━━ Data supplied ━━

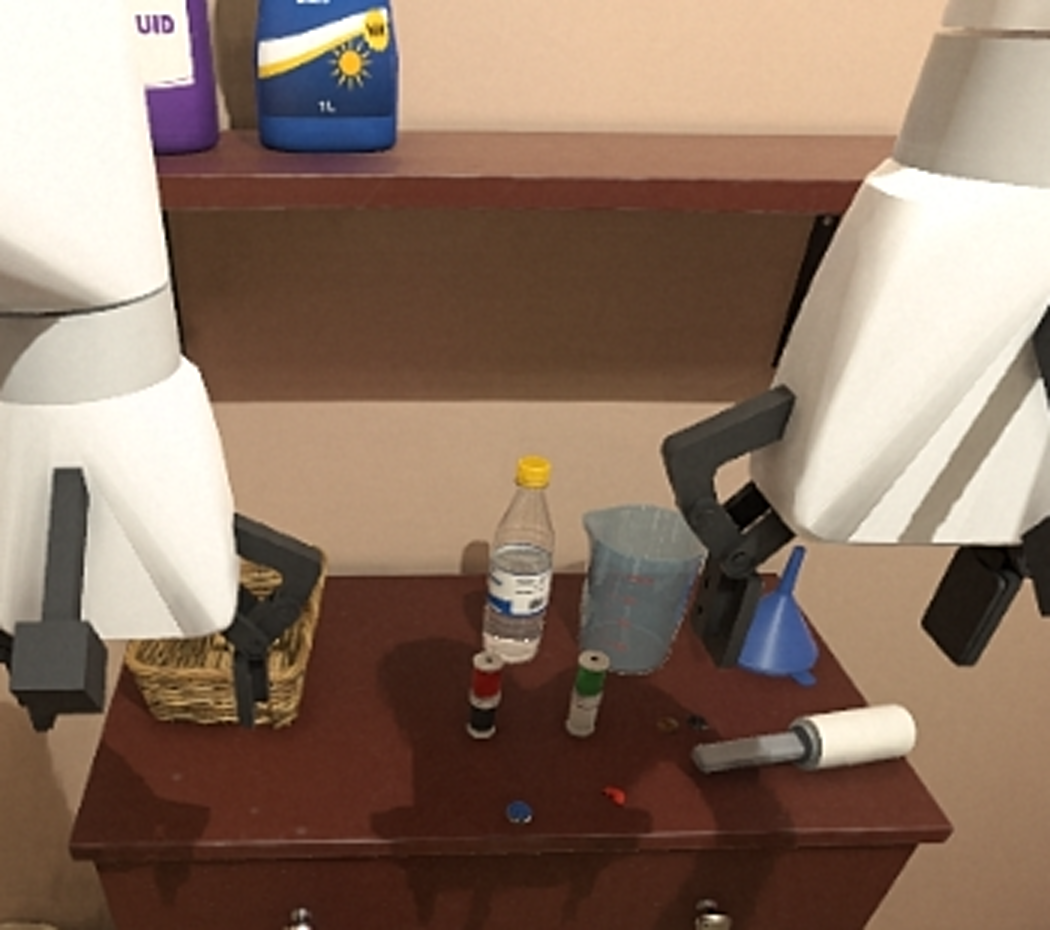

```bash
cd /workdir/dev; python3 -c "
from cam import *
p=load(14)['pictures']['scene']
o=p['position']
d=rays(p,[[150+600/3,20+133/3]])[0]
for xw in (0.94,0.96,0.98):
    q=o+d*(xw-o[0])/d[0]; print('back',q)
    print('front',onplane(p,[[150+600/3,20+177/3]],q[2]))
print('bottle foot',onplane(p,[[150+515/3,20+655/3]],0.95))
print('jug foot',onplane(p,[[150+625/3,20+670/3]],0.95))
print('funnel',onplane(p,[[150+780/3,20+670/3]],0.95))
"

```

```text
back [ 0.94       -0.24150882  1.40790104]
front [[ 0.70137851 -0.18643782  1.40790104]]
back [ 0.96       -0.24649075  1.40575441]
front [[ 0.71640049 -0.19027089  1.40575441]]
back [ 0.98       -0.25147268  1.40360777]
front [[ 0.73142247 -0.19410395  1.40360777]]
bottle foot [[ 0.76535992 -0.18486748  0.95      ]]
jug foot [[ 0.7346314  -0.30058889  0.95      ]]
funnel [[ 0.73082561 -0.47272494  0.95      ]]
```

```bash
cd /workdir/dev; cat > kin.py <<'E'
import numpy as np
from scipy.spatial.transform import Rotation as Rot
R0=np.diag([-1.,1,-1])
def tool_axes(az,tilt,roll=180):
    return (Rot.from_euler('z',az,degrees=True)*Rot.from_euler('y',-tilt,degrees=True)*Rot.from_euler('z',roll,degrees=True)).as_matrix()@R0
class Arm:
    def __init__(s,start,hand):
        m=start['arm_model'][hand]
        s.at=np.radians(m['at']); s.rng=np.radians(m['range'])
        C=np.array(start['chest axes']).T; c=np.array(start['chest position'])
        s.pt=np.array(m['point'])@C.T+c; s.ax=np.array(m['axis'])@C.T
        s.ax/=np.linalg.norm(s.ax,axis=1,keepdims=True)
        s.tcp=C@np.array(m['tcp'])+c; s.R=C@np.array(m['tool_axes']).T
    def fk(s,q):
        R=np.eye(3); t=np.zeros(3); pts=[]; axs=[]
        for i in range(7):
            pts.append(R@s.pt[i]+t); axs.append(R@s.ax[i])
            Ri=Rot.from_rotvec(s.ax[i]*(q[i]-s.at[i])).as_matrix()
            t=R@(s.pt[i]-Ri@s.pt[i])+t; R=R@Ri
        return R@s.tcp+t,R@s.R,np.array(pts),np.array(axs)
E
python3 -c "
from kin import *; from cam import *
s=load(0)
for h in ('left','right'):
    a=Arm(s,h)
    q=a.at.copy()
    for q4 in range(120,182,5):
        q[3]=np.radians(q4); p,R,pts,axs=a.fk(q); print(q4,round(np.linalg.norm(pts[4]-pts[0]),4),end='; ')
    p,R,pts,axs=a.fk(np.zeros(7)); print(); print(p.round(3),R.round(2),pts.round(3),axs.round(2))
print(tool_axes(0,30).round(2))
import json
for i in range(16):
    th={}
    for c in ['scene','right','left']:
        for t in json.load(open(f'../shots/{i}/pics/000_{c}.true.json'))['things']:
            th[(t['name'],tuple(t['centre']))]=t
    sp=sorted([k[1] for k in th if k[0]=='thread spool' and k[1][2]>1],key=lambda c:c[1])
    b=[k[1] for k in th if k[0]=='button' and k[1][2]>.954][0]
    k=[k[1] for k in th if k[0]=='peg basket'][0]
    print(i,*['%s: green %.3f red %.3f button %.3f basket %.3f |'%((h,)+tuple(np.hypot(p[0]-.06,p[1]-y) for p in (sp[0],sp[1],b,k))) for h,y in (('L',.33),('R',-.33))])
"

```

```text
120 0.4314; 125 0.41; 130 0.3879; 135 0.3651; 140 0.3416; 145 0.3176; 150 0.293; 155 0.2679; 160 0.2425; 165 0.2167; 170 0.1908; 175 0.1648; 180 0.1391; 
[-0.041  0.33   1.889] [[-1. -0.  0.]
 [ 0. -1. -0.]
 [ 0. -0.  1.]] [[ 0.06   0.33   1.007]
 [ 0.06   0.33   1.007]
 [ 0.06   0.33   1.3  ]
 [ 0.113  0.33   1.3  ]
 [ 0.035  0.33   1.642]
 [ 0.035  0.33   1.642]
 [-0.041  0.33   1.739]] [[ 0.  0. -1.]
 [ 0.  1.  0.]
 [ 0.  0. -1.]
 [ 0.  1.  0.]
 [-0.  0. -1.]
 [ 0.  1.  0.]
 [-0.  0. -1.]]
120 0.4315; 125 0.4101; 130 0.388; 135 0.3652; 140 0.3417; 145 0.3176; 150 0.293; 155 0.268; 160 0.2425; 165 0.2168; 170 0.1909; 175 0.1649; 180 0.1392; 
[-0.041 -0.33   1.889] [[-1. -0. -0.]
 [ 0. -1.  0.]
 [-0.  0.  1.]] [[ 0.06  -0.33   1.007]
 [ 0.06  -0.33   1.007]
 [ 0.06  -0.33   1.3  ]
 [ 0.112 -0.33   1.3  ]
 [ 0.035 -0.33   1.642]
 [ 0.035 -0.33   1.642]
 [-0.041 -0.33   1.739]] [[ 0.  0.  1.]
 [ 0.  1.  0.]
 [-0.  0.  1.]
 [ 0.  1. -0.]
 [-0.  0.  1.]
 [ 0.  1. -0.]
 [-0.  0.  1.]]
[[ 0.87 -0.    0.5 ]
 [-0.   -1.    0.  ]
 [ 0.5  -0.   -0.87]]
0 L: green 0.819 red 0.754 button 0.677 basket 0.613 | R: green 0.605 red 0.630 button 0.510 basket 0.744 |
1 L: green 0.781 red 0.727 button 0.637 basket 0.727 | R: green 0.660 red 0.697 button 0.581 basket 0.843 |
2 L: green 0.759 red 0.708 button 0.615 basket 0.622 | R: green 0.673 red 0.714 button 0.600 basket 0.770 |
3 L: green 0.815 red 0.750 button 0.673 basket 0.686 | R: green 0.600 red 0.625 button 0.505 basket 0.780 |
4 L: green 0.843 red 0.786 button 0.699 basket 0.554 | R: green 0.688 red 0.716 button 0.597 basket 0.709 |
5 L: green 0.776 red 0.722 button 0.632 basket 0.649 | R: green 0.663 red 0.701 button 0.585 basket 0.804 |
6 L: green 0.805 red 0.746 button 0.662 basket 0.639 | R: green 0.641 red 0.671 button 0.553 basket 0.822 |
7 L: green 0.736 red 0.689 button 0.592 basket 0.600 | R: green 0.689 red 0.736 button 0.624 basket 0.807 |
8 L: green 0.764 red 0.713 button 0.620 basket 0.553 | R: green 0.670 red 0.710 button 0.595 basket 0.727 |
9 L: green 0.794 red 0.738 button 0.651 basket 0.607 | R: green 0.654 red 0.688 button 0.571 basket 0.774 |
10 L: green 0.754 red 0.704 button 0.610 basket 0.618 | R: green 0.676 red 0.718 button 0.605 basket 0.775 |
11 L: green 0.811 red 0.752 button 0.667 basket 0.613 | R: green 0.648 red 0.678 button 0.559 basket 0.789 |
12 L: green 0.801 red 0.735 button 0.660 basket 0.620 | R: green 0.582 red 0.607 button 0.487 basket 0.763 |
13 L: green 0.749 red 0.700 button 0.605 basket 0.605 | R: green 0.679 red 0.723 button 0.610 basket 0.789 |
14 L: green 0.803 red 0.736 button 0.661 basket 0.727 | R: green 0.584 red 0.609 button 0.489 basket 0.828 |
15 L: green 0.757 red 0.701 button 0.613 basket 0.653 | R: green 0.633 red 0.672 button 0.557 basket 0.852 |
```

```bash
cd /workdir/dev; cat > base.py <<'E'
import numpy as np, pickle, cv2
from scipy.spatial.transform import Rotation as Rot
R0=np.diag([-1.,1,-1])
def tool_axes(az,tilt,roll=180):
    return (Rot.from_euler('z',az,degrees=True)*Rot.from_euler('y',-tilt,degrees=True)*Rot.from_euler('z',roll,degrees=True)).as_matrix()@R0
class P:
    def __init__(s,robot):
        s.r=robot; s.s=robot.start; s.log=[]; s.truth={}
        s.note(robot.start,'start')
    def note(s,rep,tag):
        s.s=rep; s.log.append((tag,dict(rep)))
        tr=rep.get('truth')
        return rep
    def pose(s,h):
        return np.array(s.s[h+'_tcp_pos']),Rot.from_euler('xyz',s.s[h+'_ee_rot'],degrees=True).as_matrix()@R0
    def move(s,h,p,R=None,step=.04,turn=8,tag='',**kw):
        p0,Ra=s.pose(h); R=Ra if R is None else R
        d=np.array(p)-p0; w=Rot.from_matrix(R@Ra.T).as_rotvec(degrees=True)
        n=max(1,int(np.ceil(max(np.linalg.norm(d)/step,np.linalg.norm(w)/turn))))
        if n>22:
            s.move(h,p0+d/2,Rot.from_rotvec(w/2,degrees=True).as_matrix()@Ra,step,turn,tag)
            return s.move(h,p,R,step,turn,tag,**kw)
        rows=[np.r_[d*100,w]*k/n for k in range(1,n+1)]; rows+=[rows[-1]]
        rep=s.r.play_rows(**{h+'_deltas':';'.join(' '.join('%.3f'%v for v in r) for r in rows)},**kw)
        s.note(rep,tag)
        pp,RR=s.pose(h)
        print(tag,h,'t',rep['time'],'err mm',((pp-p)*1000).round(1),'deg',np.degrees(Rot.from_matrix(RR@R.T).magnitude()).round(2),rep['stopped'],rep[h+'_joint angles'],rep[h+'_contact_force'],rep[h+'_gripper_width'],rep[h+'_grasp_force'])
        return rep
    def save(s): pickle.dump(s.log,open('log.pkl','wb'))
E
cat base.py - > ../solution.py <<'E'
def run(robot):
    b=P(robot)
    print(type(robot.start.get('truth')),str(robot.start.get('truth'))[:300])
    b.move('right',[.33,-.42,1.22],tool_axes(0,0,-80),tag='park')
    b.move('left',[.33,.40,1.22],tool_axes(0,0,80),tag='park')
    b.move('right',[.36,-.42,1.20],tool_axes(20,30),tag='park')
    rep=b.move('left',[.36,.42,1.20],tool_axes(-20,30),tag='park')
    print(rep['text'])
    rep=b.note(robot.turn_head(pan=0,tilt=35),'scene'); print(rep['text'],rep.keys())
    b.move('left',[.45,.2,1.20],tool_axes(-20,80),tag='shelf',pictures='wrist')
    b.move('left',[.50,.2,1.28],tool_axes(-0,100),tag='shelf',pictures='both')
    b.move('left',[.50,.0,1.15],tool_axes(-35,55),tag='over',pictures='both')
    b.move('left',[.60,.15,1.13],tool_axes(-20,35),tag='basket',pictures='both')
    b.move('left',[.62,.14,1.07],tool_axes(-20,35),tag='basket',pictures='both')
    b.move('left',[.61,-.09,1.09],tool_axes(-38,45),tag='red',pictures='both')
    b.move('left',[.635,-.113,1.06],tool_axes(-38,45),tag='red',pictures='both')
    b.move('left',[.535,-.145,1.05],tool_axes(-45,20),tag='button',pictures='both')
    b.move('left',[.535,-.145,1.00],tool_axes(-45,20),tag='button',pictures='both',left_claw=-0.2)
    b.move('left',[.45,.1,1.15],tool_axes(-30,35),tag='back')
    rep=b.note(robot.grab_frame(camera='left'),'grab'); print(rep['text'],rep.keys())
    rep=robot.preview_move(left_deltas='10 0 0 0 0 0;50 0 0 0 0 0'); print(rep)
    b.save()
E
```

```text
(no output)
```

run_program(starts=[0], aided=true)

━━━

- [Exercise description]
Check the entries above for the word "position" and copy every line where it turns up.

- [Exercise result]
o=p['position']
        C=np.array(start['chest axes']).T; c=np.array(start['chest position'])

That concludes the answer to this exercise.